To be clear, I am not concerned with students cheating. Students have been “Cheating” since the beginning of time. Cheating is also subjective. What counts as cheating? Or could it be considered using your resources? It is cultural.
That said, intellectual property is something to be seriously considered and goes beyond giving credit to the originator of ideas (still important). The issue is that students may not understand where the information is coming from. They are unable to critically evaluate the content because they have no idea where the content originated. They cannot assess the accuracy of or biases present in the orginal piece because they have never accessed it. My fear is the potential for feedback loops and extreme cycles of misinformation.
2. De-valuation of Higher/Liberal Education, Teacher Burnout, Educational/Social Inequity: The impact of OpenAI releasing ChatGPT without any conversation or collaboration with the education system was a reactionary scramble to modernize higher education and the continued devaluation of high education in the US. Now don’t get me wrong, the education system has work to do in terms of innovating teaching and learning for current and future generations. However, Big Tech, being a powerhouse of innovation, could be working WITH universities and schools to help them upskill and modernize their curriculum. Instead, they chose to blindside the education system, leading to extreme instructor burnout due to having to completely redesign entire learning experiences to avoid cheating/plagiarism, and to learn the tools themselves while simultaneously promoting a narrative that higher education is outdated and overly expensive. Again I ask, what would happen if Big Tech and the US Education system worked together instead of being at odds?
Another concern here is that companies like OpenAI are shifting to for-profit business models, packing their programs as educational solutions for which there is no evidence or test of accuracy. For profit educational solutions have been shown time after time to increase educational and social inequities, and I fear that this “solution” may be detrimental to the well-being of many of our nations’ students. Put differently, when we require payment to be educated, only those who can afford it will benefit.

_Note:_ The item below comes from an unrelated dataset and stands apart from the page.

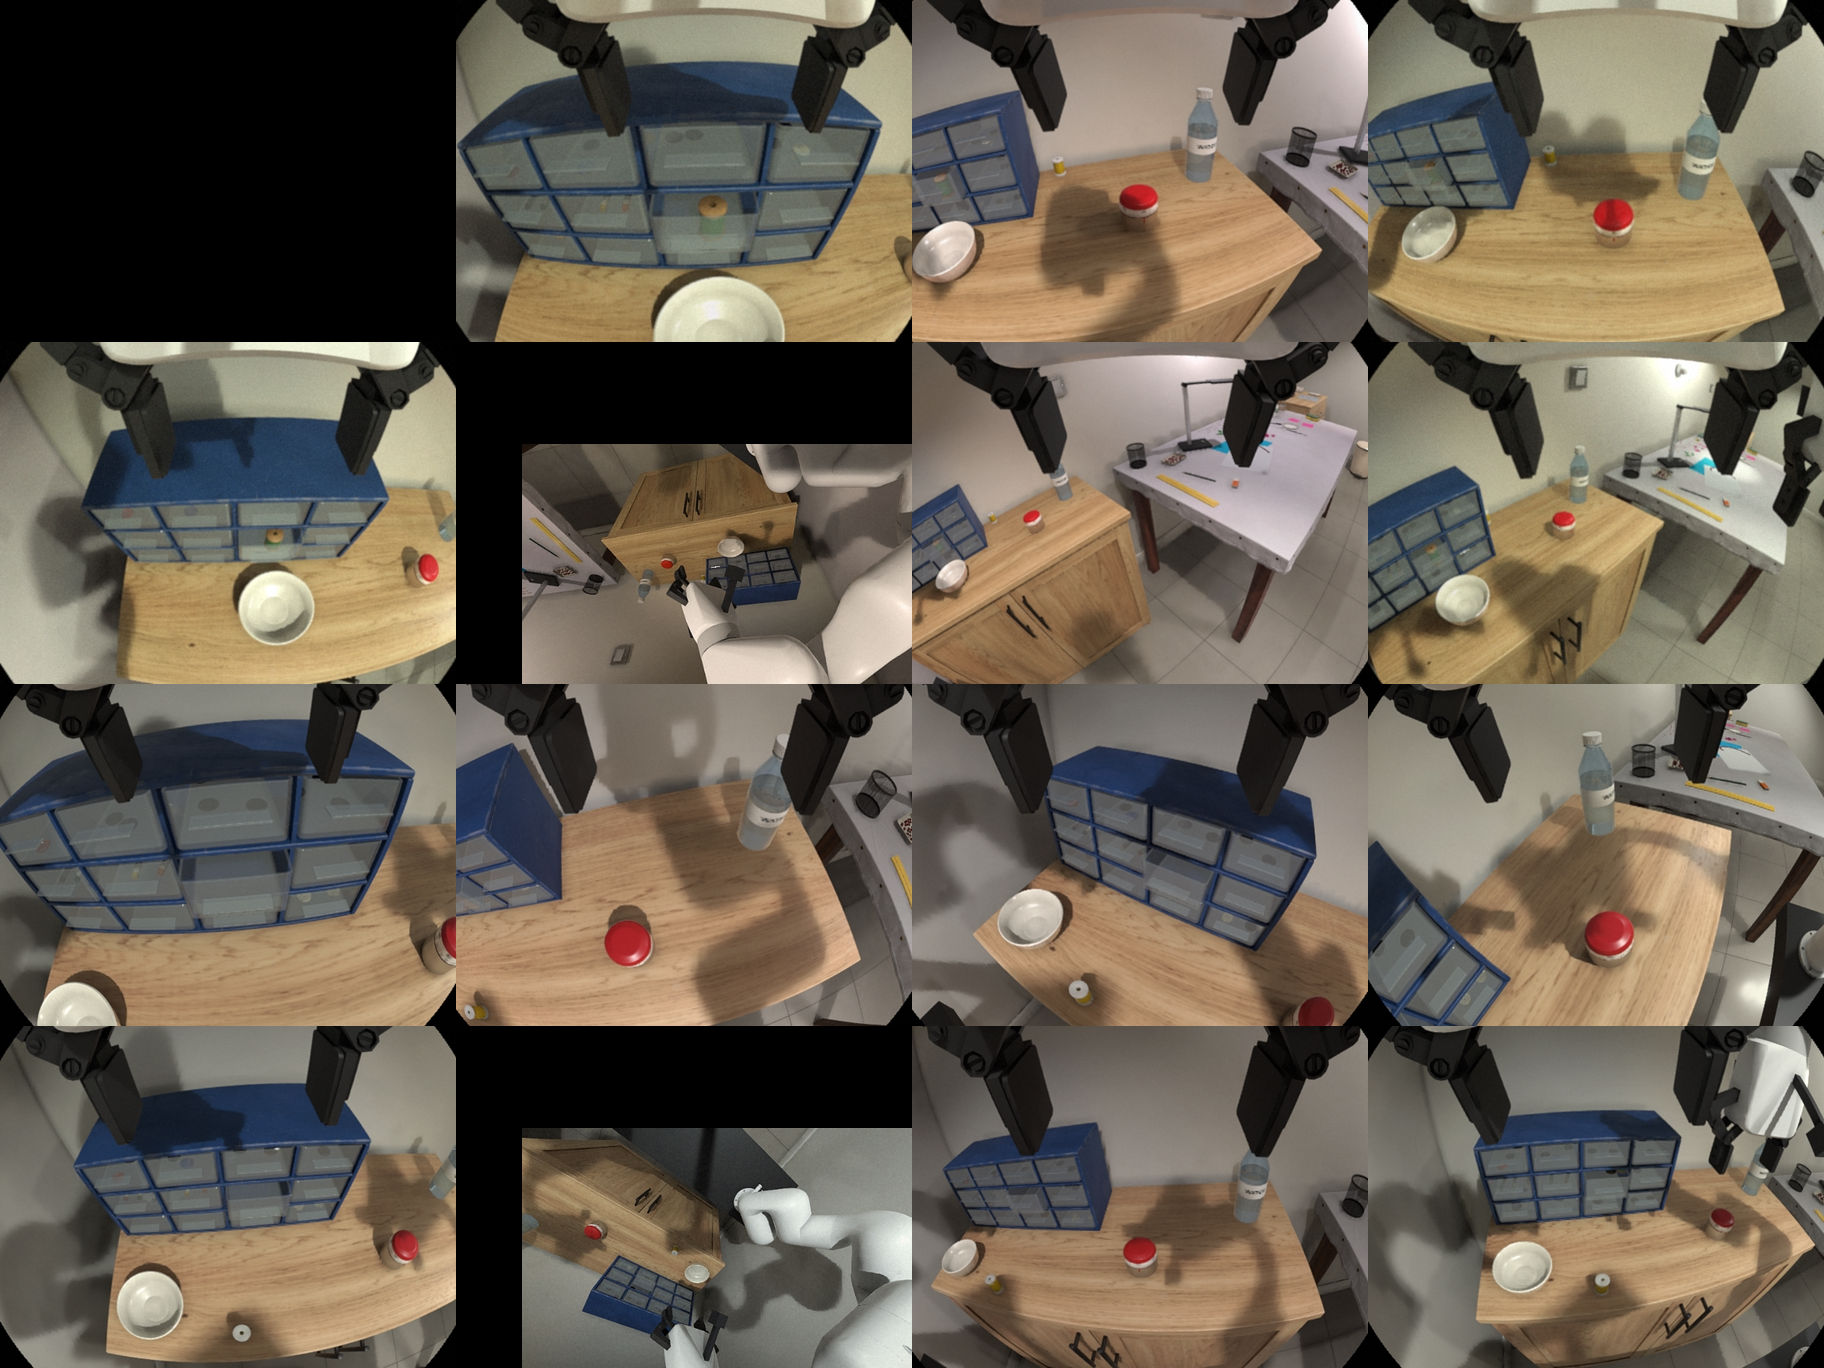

These students (who likely come from more privileged backgrounds to begin with) are then catapulted into higher paying careers and decision making roles that prioritize populations and characteristics like their own. That is, for profit educational programs only work to widen the social and economic gaps that currently exist.
The lack of industry regulation is a major issue. Being that its not my area of expertise, I don’t have a lot to say about how to enforce it and will leave it to my more knowledgeable colleagues on this matter. What I can say is that I feel that the Education system and Big Tech have a lot of work to do in terms of coming together to create a better future. Profit can’t be the priority. Upskilling our future generations should be. This means that educators have to be willing to modernize and learn, and Big Tech has to be willing to commit to the education of our nation’s students.
Designing and testing tasks for ethical data science learning.
Designing and facilitating faculty workshops and trainings to promote an AI literate campus
Facilitating campus conversations on AI policy and practice
Automating Inequality by Virginia Eubanks and Data Feminism, by D’Ignazio and Klein. While both were written before generative AI hit, they incite deep reflection on how badly even well-intentioned systems can impact human beings due to a lack of understanding of different cultures and social realities. In particular, Data Feminism describes the privilege hazard that occurs when teams of data scientists create systems that reflect the needs and experiences of their privileged creators while Automating Inequality discusses the detrimental impacts of automating access to social services.